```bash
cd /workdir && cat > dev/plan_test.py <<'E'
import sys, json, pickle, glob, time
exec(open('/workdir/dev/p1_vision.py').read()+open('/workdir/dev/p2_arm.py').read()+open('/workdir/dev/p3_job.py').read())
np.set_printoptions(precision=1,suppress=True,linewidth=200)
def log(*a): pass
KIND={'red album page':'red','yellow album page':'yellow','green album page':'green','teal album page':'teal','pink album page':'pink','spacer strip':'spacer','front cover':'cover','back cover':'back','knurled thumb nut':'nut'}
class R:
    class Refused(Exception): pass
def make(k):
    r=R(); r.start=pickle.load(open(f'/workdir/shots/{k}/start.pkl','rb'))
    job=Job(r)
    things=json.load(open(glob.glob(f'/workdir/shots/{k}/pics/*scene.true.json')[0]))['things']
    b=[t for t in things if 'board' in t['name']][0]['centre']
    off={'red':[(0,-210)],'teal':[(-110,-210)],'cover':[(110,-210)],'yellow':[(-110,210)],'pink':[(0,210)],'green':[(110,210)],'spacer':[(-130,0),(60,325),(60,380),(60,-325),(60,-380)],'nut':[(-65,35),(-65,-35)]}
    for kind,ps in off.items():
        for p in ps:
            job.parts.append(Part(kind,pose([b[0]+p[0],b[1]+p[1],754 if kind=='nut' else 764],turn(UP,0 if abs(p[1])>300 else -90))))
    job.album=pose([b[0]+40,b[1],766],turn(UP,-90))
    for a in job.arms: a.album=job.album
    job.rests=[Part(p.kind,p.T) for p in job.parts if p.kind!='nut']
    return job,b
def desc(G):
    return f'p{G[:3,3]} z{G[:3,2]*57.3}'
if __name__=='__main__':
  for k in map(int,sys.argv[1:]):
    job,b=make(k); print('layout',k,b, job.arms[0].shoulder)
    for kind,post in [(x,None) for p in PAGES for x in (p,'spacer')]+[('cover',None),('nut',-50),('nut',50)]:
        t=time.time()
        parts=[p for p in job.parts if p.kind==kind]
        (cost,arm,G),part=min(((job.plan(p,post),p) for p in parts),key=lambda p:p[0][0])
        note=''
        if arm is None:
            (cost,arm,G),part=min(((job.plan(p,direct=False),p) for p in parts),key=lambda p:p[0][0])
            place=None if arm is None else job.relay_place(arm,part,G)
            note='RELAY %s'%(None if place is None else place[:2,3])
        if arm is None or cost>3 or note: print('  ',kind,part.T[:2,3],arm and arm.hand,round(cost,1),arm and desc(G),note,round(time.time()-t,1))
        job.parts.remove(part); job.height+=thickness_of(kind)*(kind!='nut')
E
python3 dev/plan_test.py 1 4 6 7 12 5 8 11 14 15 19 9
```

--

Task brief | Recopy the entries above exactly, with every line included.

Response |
```bash
cd /workdir && cat > dev/plan_test.py <<'E'
import sys, json, pickle, glob, time
exec(open('/workdir/dev/p1_vision.py').read()+open('/workdir/dev/p2_arm.py').read()+open('/workdir/dev/p3_job.py').read())
np.set_printoptions(precision=1,suppress=True,linewidth=200)
def log(*a): pass
KIND={'red album page':'red','yellow album page':'yellow','green album page':'green','teal album page':'teal','pink album page':'pink','spacer strip':'spacer','front cover':'cover','back cover':'back','knurled thumb nut':'nut'}
class R:
    class Refused(Exception): pass
def make(k):
    r=R(); r.start=pickle.load(open(f'/workdir/shots/{k}/start.pkl','rb'))
    job=Job(r)
    things=json.load(open(glob.glob(f'/workdir/shots/{k}/pics/*scene.true.json')[0]))['things']
    b=[t for t in things if 'board' in t['name']][0]['centre']
    off={'red':[(0,-210)],'teal':[(-110,-210)],'cover':[(110,-210)],'yellow':[(-110,210)],'pink':[(0,210)],'green':[(110,210)],'spacer':[(-130,0),(60,325),(60,380),(60,-325),(60,-380)],'nut':[(-65,35),(-65,-35)]}
    for kind,ps in off.items():
        for p in ps:
            job.parts.append(Part(kind,pose([b[0]+p[0],b[1]+p[1],754 if kind=='nut' else 764],turn(UP,0 if abs(p[1])>300 else -90))))
    job.album=pose([b[0]+40,b[1],766],turn(UP,-90))
    for a in job.arms: a.album=job.album
    job.rests=[Part(p.kind,p.T) for p in job.parts if p.kind!='nut']
    return job,b
def desc(G):
    return f'p{G[:3,3]} z{G[:3,2]*57.3}'
if __name__=='__main__':
  for k in map(int,sys.argv[1:]):
    job,b=make(k); print('layout',k,b, job.arms[0].shoulder)
    for kind,post in [(x,None) for p in PAGES for x in (p,'spacer')]+[('cover',None),('nut',-50),('nut',50)]:
        t=time.time()
        parts=[p for p in job.parts if p.kind==kind]
        (cost,arm,G),part=min(((job.plan(p,post),p) for p in parts),key=lambda p:p[0][0])
        note=''
        if arm is None:
            (cost,arm,G),part=min(((job.plan(p,direct=False),p) for p in parts),key=lambda p:p[0][0])
            place=None if arm is None else job.relay_place(arm,part,G)
            note='RELAY %s'%(None if place is None else place[:2,3])
        if arm is None or cost>3 or note: print('  ',kind,part.T[:2,3],arm and arm.hand,round(cost,1),arm and desc(G),note,round(time.time()-t,1))
        job.parts.remove(part); job.height+=thickness_of(kind)*(kind!='nut')
E
python3 dev/plan_test.py 1 4 6 7 12 5 8 11 14 15 19 9
```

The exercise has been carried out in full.